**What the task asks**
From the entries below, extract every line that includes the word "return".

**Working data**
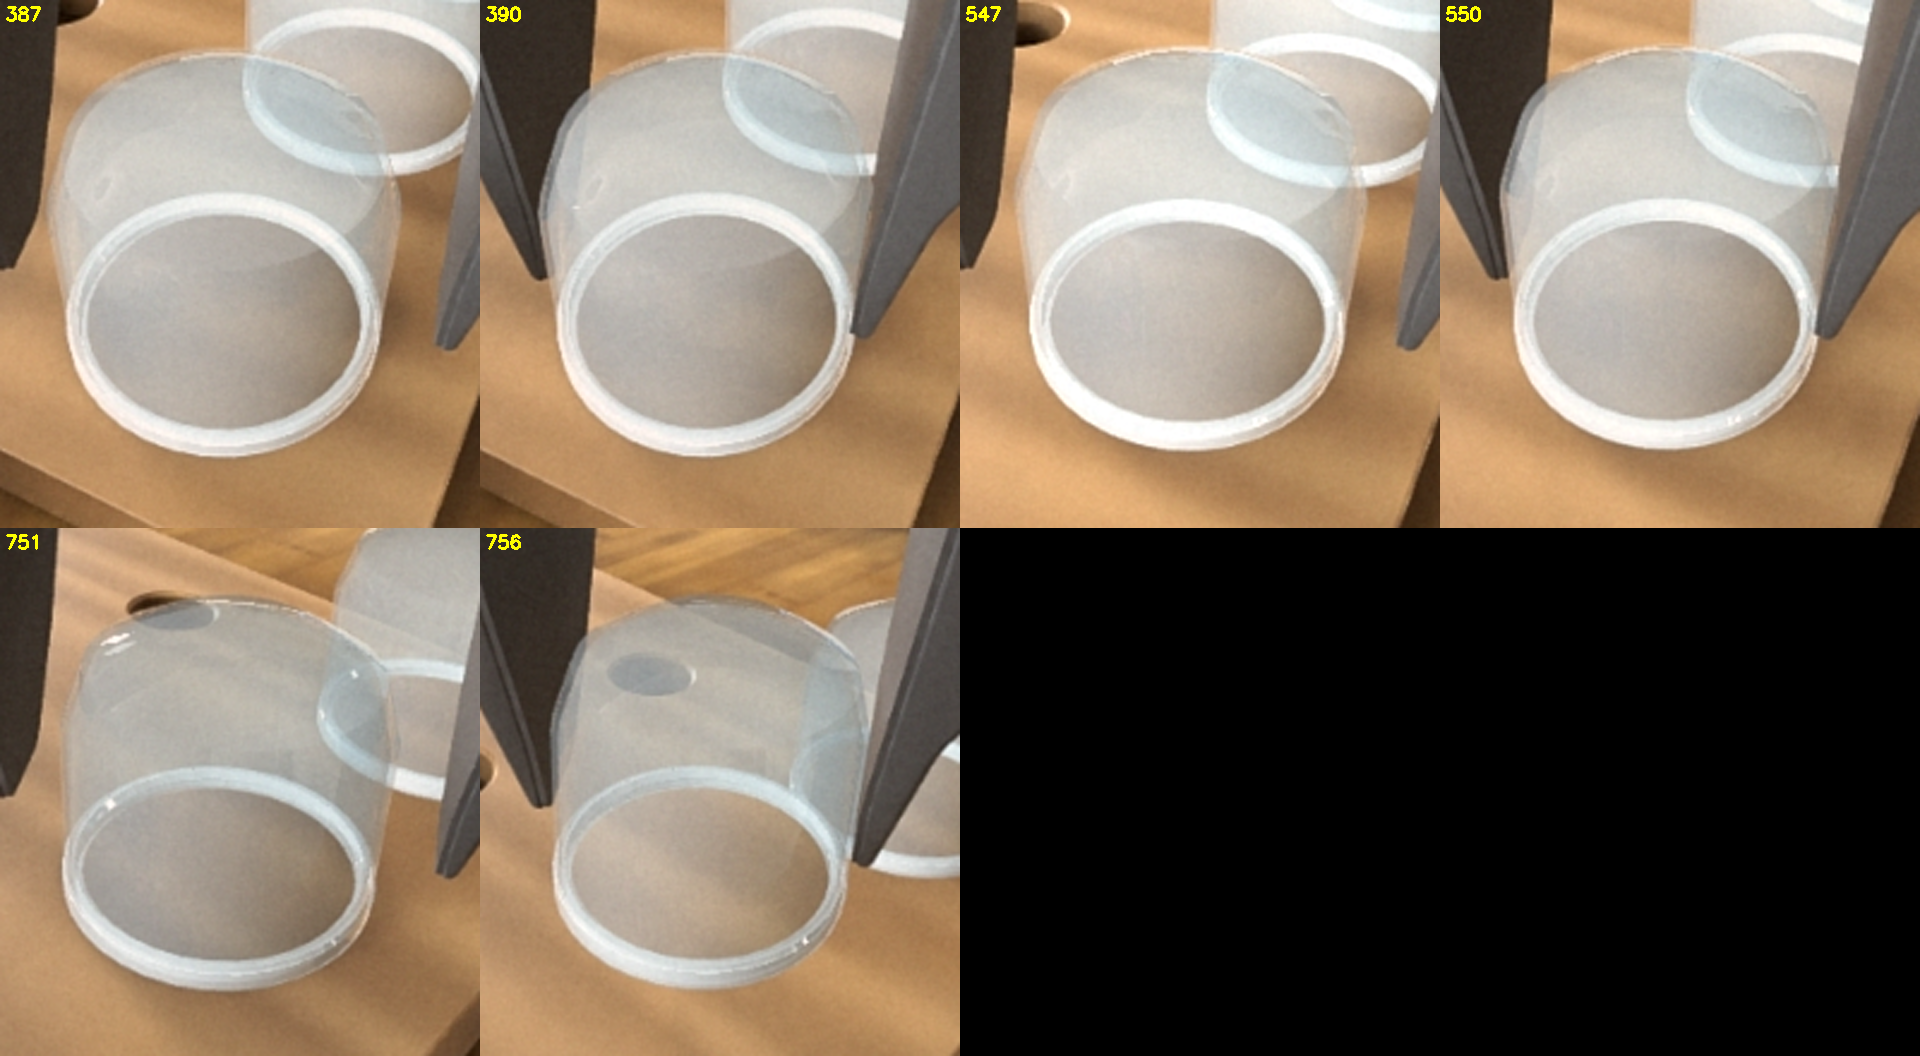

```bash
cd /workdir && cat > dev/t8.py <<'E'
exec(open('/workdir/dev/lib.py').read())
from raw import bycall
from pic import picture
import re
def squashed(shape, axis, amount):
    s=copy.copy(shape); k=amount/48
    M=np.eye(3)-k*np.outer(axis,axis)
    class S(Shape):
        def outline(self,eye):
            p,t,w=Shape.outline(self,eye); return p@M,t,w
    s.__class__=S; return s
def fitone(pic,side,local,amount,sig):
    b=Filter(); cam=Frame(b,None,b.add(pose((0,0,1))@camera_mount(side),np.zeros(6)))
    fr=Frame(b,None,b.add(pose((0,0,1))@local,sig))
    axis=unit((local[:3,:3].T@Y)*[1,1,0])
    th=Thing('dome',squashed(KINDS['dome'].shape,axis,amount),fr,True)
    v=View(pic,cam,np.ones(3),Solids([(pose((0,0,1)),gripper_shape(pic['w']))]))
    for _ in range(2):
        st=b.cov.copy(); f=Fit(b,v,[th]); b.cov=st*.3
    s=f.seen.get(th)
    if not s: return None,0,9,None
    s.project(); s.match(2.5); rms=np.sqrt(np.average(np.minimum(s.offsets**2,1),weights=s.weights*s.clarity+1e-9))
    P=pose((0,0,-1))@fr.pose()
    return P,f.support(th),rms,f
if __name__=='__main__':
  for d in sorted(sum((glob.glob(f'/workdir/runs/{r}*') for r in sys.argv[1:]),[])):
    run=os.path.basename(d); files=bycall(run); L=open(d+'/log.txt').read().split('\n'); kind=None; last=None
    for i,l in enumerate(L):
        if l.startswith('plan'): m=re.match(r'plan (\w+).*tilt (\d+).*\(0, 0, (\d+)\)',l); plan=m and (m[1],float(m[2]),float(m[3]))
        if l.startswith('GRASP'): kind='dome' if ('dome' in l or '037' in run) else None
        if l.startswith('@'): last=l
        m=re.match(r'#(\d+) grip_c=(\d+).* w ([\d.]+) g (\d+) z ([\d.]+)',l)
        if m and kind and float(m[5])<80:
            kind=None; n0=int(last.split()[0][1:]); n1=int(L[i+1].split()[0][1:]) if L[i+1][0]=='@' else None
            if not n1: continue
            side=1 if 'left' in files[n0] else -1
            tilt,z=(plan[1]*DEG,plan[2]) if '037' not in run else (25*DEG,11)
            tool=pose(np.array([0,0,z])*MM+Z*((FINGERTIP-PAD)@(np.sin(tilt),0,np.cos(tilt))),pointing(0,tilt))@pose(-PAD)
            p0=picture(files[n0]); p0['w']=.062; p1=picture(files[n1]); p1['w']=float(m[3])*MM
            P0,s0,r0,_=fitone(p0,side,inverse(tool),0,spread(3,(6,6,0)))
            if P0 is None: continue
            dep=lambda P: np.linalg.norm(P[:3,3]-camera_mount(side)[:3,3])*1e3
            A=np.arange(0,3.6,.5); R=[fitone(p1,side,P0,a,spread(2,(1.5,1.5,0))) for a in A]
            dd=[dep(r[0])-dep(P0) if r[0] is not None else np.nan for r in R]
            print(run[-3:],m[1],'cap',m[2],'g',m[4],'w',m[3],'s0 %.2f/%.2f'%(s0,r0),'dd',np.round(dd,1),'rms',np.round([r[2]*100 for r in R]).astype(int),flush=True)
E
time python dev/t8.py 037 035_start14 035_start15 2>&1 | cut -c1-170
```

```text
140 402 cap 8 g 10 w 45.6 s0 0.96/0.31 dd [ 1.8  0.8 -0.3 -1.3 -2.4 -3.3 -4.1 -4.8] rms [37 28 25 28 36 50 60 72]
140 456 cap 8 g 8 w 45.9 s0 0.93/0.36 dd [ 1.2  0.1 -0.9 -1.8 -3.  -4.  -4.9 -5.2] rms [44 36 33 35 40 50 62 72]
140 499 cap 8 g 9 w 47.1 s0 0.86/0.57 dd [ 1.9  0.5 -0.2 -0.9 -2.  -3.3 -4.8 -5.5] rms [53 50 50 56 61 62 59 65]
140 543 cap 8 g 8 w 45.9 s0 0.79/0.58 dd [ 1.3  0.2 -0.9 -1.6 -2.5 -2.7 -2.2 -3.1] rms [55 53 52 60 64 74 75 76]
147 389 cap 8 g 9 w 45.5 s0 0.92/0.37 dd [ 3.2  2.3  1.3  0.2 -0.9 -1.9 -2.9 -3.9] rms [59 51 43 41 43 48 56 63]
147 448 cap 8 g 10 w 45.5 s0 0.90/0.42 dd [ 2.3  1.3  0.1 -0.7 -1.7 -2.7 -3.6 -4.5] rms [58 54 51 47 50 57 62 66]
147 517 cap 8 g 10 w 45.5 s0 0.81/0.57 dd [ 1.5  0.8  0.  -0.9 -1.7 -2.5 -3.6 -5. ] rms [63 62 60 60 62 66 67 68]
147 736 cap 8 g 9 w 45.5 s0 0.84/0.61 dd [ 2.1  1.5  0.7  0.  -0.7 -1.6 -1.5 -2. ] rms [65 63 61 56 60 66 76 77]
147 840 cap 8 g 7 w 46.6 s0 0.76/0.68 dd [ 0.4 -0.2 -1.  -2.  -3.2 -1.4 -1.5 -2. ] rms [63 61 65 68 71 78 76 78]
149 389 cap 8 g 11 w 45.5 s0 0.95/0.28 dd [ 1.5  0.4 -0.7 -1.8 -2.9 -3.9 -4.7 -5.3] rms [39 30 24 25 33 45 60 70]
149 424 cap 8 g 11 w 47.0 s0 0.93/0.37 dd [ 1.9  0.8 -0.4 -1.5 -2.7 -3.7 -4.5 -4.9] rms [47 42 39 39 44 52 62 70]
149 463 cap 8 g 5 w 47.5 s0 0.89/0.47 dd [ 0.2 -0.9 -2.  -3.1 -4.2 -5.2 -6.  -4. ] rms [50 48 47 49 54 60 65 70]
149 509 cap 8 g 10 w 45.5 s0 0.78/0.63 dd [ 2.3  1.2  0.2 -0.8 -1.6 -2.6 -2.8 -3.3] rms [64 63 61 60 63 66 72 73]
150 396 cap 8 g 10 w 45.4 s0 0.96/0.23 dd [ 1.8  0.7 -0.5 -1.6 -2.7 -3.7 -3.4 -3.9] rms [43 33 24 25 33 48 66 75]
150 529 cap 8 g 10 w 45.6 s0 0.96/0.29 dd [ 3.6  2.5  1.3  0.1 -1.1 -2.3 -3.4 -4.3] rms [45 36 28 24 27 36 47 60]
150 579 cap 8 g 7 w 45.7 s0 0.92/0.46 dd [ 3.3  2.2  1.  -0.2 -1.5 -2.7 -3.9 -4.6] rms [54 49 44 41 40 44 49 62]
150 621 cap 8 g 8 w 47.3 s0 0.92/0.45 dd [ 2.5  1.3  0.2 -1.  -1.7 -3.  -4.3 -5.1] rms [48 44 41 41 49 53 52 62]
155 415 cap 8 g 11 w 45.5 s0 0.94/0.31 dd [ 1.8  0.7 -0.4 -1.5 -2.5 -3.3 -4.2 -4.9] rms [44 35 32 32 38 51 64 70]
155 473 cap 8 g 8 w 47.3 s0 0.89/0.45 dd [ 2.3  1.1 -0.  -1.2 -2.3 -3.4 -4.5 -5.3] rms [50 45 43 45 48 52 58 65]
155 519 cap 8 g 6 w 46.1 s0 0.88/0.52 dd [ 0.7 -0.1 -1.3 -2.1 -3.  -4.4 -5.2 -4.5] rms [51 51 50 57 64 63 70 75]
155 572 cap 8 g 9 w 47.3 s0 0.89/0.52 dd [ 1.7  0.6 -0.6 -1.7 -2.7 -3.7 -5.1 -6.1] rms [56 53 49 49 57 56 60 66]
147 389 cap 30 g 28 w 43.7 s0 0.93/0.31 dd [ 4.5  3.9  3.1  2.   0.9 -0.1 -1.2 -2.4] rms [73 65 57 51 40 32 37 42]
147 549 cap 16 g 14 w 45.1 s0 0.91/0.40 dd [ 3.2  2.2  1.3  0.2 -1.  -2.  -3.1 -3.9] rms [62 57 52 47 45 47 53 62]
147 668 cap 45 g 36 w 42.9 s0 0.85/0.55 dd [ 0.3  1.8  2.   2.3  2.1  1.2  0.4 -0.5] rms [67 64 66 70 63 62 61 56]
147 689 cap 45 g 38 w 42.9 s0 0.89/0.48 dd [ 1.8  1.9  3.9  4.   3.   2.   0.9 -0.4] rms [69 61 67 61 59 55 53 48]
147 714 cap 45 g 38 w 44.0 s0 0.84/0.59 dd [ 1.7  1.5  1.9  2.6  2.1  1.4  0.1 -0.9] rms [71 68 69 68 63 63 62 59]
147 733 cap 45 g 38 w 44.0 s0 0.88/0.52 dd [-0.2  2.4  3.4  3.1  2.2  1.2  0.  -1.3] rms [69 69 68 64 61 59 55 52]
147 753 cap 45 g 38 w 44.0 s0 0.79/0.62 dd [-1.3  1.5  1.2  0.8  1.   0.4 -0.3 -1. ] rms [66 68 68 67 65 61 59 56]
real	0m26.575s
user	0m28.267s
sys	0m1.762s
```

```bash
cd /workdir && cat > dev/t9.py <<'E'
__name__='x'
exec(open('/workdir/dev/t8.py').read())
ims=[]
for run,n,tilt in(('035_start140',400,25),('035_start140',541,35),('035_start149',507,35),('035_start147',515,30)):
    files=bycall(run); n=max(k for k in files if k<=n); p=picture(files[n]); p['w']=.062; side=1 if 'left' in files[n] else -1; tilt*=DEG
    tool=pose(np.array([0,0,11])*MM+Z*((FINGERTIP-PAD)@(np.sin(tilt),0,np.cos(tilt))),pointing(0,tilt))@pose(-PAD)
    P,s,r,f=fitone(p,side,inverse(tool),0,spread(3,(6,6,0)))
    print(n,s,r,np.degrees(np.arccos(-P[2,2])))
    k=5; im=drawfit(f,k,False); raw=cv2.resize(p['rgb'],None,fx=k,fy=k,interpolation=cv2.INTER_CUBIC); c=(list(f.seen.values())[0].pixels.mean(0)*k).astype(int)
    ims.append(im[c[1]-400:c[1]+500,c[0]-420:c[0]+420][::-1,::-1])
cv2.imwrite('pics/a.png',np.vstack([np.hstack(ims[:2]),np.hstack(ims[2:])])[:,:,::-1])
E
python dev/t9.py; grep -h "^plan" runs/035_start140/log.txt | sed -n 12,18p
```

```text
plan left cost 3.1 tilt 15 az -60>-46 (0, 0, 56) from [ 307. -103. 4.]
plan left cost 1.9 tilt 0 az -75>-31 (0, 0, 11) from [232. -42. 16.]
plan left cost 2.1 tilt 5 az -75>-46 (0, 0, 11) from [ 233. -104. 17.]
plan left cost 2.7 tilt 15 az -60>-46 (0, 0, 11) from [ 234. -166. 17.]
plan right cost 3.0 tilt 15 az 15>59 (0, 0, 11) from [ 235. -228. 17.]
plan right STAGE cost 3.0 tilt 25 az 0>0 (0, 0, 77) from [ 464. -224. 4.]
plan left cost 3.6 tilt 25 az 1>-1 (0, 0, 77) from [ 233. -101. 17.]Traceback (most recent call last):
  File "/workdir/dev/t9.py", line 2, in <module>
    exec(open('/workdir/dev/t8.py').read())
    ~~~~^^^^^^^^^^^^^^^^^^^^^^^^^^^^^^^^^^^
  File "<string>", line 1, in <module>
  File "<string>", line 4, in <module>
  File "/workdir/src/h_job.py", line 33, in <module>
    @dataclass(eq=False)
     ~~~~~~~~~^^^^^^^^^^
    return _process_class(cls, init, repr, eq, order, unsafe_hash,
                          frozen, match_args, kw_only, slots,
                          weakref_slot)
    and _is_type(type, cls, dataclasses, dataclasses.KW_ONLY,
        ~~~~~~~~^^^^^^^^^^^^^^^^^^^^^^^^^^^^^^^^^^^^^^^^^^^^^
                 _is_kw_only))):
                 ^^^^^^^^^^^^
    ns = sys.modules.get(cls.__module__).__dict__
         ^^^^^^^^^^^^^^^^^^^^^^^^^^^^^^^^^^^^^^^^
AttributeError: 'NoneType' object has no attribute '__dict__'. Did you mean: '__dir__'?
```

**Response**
            p,t,w=Shape.outline(self,eye); return p@M,t,w
    s.__class__=S; return s
    if not s: return None,0,9,None
    return P,f.support(th),rms,f
    return _process_class(cls, init, repr, eq, order, unsafe_hash,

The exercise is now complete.